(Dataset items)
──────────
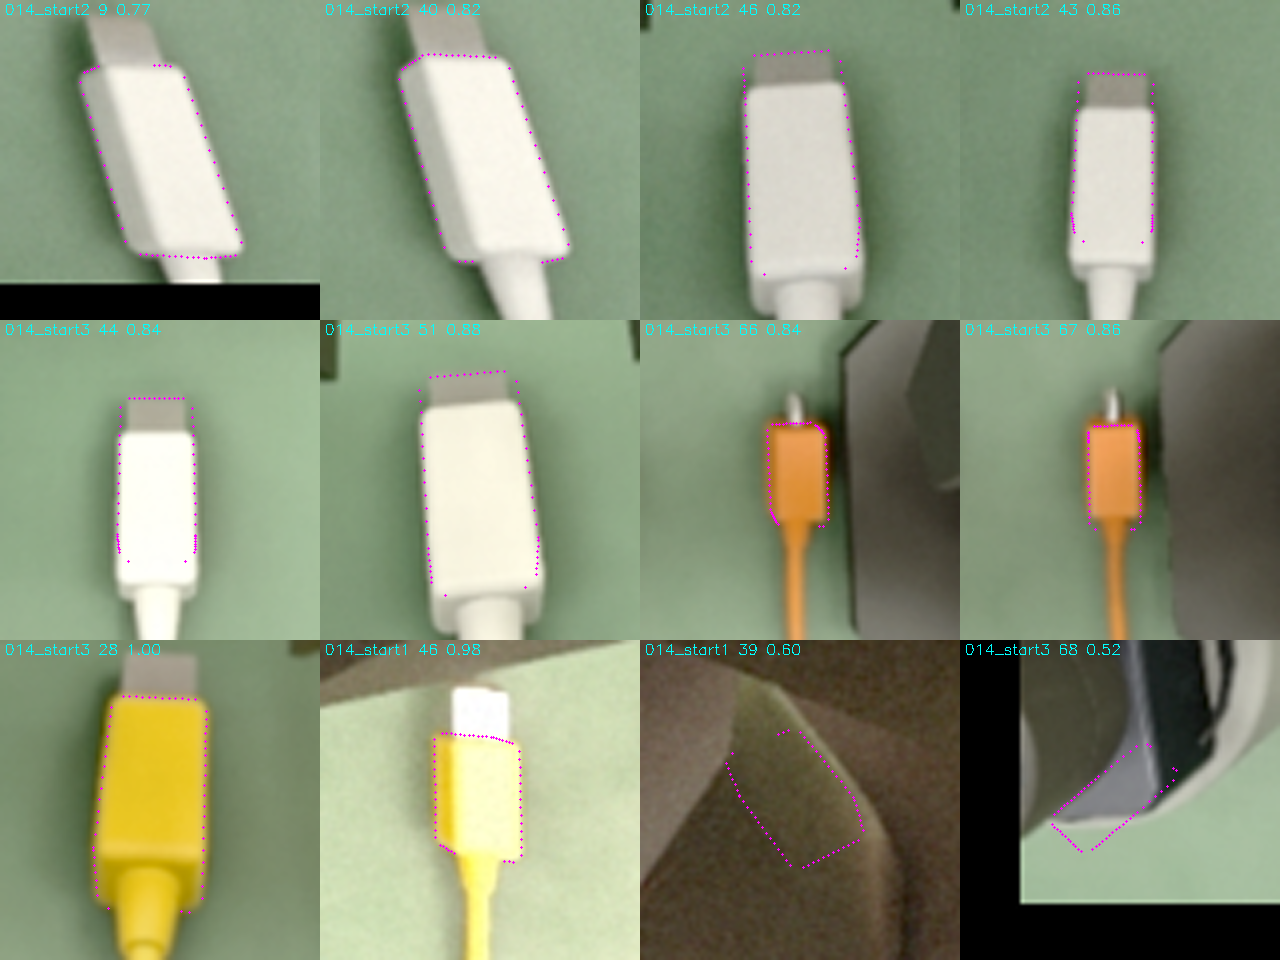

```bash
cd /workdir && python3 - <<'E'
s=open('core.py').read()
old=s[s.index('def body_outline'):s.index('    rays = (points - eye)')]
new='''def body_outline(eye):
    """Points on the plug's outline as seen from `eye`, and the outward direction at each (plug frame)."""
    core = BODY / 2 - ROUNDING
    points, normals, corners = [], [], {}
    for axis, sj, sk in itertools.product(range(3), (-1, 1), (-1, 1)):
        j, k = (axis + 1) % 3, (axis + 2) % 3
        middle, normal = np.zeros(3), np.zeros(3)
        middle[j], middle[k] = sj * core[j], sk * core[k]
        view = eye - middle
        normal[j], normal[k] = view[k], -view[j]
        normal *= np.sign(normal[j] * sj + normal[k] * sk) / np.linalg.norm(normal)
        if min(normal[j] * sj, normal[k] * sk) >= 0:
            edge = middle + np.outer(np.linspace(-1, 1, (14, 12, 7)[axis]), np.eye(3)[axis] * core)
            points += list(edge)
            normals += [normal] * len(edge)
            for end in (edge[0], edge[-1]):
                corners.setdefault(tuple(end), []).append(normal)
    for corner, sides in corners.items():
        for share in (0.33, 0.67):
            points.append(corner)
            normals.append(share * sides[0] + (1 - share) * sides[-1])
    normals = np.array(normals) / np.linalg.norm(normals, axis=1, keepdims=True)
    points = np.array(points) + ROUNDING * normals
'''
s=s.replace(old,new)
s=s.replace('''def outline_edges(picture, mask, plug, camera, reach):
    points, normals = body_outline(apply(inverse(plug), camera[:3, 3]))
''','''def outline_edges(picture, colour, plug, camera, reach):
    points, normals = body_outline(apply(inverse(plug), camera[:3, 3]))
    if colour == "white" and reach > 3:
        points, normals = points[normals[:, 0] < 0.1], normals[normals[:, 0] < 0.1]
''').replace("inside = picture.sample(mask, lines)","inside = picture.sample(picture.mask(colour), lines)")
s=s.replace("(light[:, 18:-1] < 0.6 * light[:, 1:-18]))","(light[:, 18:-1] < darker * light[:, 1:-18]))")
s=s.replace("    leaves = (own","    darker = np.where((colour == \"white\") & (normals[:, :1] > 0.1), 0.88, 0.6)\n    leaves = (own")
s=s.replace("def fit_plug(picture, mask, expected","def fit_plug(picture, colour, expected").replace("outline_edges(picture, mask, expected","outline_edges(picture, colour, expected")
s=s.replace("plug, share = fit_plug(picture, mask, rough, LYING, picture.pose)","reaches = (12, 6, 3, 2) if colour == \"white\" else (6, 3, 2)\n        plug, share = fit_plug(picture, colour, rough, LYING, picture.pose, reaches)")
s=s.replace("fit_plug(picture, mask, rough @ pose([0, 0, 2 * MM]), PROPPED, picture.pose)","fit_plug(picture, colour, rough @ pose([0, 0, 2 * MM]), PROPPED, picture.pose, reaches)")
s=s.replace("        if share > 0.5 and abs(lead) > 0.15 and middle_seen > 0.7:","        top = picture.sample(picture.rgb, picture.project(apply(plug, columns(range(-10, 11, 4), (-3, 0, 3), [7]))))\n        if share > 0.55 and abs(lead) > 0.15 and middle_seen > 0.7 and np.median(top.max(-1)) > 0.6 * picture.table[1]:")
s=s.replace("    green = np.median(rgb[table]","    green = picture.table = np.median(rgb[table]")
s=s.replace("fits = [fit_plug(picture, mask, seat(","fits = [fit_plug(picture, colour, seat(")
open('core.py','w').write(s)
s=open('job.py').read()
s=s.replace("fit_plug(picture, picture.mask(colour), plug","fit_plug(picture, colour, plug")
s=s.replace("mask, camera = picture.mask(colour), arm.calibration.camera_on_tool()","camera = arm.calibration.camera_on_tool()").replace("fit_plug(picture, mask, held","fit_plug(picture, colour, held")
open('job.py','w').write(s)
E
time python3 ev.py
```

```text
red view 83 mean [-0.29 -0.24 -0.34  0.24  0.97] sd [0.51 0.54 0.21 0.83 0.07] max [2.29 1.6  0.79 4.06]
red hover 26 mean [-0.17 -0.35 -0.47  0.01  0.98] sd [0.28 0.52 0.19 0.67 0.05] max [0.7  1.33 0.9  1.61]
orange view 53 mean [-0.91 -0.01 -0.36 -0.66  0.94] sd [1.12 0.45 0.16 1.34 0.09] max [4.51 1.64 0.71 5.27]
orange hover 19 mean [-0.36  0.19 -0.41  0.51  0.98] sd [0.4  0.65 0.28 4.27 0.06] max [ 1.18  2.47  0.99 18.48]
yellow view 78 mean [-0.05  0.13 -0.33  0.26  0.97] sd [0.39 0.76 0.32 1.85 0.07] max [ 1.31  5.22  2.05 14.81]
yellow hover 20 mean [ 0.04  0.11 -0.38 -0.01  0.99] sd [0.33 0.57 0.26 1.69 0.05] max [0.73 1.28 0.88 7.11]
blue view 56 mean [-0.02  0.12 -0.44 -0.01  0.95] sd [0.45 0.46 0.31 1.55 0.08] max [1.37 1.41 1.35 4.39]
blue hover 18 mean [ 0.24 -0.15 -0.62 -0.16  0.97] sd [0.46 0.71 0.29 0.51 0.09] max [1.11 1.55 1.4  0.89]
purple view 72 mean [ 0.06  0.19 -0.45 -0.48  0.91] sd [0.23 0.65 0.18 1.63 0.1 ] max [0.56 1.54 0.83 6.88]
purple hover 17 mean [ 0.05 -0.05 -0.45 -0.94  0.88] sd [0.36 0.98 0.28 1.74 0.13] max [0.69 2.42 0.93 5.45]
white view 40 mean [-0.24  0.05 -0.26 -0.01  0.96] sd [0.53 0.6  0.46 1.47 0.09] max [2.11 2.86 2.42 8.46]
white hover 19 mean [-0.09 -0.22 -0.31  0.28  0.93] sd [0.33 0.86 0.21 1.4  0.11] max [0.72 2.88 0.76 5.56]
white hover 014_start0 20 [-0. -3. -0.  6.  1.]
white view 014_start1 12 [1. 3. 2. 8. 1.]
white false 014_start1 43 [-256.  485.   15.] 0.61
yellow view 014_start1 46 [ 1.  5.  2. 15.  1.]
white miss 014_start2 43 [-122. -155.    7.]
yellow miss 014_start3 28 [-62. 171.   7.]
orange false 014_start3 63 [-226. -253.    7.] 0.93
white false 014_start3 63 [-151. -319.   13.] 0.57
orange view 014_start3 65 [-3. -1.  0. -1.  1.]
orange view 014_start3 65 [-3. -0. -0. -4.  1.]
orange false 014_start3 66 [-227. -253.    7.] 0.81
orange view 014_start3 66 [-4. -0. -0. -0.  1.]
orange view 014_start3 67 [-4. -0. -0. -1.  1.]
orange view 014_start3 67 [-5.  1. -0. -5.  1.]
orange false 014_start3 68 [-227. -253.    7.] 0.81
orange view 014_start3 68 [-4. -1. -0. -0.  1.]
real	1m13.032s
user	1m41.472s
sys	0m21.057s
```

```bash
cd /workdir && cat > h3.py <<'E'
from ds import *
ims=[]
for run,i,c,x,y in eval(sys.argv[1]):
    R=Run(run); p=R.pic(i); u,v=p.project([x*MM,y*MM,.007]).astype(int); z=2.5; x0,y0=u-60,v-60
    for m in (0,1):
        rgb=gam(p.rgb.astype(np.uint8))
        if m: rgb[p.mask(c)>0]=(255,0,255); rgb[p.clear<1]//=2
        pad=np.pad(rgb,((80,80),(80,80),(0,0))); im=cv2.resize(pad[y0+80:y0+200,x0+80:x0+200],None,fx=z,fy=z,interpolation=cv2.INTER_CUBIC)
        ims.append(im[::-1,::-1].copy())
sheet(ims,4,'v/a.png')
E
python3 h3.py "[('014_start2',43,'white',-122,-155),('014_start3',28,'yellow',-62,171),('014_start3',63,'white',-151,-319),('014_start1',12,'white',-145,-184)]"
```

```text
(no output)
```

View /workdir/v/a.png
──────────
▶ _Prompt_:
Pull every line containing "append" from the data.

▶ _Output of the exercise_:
                corners.setdefault(tuple(end), []).append(normal)
            points.append(corner)
            normals.append(share * sides[0] + (1 - share) * sides[-1])
        ims.append(im[::-1,::-1].copy())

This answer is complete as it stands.